Blockchain application deploys the concept of the digital ledger that keeps a record of every transaction and safely encrypts that information in the form of data blocks. And by eliminating the need for a middleman, it reduces the exposure of data to hackers because the validation is handled automatically and electronically. Thus, Blockchain could add a new level of security for miners.
Blockchain could be used to simplify cross-border payments and regulatory compliance by reducing the industry’s reliance on centralized payment systems operated by Banks. Removing intermediaries from the process could speed up transactions and increase transparency across the supply chain. The technology could also help in tracking of high-value materials such as diamonds.
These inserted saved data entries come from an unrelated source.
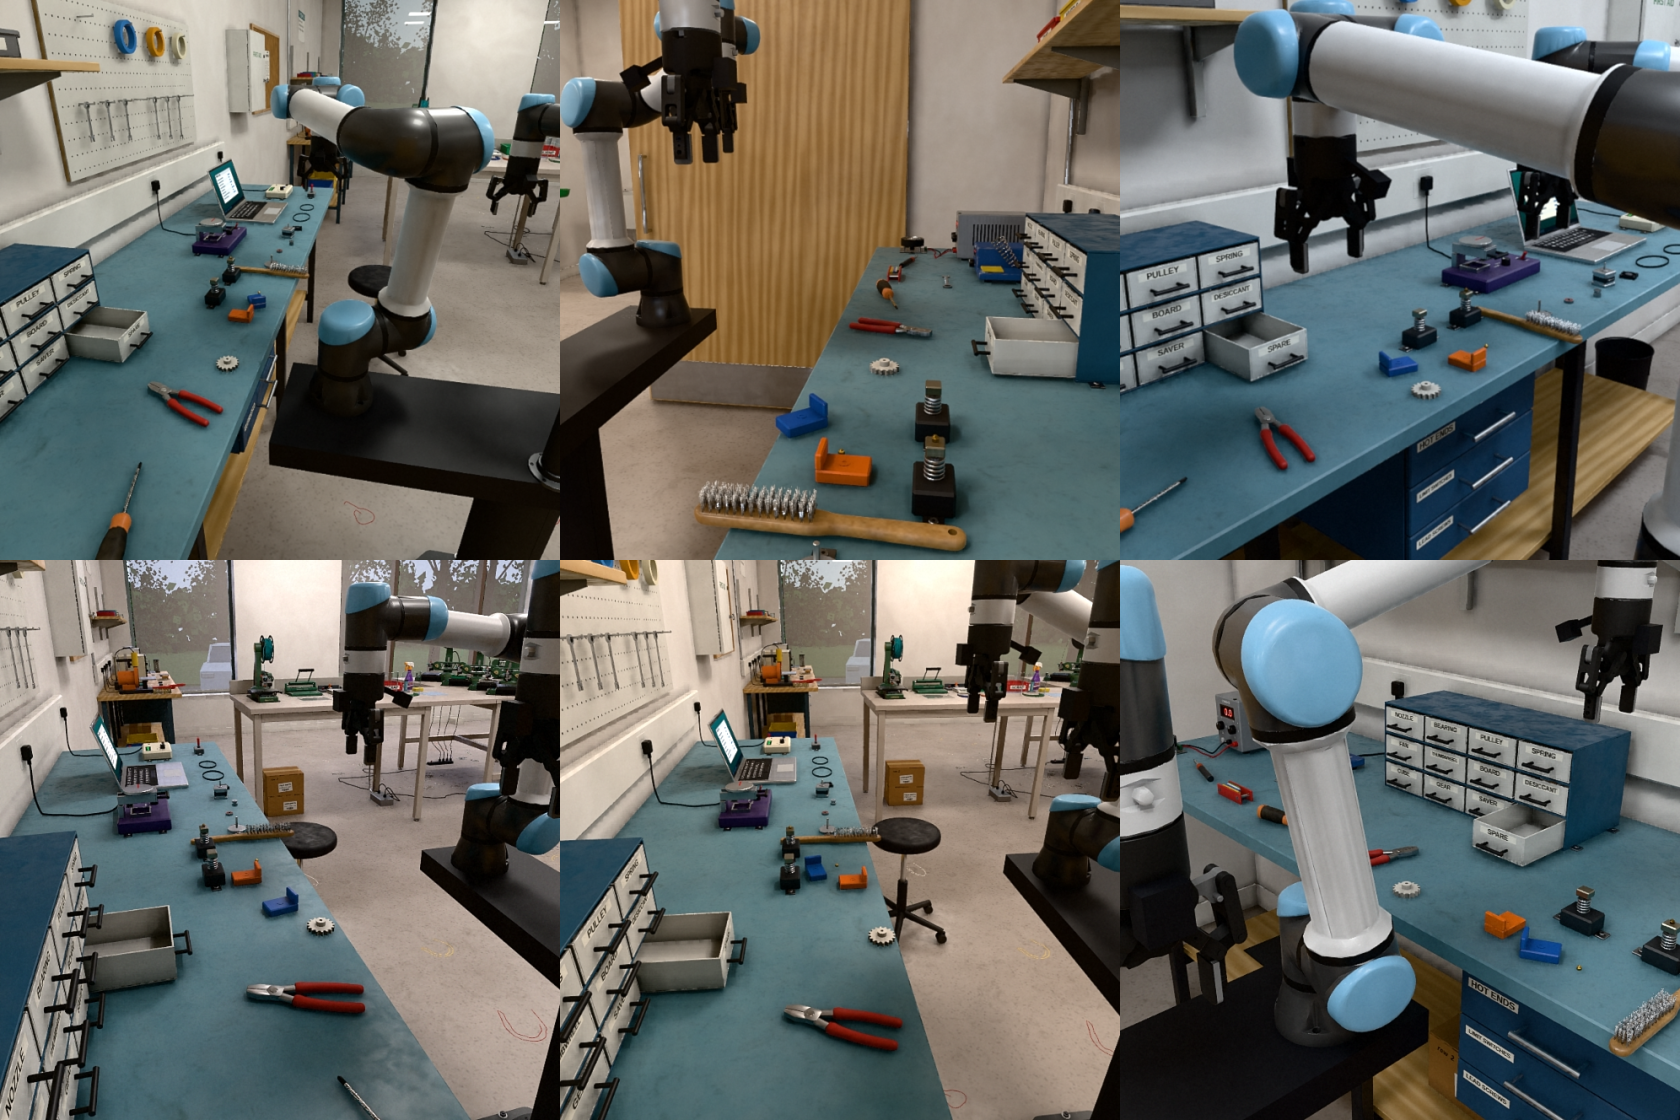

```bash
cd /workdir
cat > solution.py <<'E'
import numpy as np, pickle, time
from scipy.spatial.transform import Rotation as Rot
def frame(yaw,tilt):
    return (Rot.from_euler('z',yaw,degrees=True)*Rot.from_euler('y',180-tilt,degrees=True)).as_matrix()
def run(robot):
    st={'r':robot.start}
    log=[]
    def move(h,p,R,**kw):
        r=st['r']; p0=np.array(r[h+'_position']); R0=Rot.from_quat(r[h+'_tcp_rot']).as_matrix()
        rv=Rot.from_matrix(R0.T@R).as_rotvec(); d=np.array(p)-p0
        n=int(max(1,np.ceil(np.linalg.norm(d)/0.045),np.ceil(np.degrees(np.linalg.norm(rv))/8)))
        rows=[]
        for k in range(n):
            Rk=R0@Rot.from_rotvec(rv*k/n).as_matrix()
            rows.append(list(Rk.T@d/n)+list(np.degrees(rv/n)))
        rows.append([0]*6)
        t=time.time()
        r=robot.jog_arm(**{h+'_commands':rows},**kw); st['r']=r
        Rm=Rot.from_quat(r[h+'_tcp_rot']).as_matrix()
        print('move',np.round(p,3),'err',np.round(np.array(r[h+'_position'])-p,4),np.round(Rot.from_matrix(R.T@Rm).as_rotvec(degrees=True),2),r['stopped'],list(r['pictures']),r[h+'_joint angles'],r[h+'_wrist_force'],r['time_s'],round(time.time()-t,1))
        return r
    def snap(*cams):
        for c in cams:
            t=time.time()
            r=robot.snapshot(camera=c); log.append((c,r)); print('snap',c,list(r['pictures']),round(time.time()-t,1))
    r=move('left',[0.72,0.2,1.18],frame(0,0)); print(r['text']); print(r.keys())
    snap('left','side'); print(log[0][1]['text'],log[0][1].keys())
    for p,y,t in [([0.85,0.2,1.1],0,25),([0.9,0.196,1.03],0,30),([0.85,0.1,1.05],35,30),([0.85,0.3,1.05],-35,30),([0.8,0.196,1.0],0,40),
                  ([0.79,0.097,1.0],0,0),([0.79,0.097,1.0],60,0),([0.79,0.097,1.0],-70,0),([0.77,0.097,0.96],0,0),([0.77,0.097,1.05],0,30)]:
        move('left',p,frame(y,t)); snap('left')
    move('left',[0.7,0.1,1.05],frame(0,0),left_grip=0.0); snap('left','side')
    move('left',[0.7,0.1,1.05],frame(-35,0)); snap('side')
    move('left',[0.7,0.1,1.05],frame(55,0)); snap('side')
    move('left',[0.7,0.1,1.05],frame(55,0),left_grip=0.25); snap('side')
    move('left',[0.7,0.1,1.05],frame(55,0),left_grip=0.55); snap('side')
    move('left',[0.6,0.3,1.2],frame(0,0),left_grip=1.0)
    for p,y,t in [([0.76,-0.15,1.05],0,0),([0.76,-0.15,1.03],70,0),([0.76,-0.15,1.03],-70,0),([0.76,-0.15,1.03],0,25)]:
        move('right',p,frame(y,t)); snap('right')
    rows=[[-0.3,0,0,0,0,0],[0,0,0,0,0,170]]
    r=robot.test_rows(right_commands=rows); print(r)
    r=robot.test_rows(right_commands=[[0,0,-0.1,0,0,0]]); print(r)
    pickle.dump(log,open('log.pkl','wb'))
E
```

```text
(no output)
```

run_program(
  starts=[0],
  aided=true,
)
Smart Contracts for Preventing Alteration of Records
Mining has one of the most complex supply chains among all the industries. Let’s discuss the various steps involved in its supply chain.
- Prospect– Involves identification of land containing promising mineralization for a more detailed examination.
- Explore – Most promising prospects become targets for a detailed exploration program to determine whether there is commercial viability for it to be mined.
- Establish feasibility –Economic viability is determined based on which the firm seeks to raise funds or set out tenders to start the mine development work and other subsequent processes.
- Mine & Move –Removal of mineral resources from the earth and transportation of Ores from source to processing plants.
- Extract & Process – Extraction of products of commercial value from industrial mineral/metal ore & further processing.
- Market & Sell – Process of taking the product to the customers for enabling revenue and profit generation.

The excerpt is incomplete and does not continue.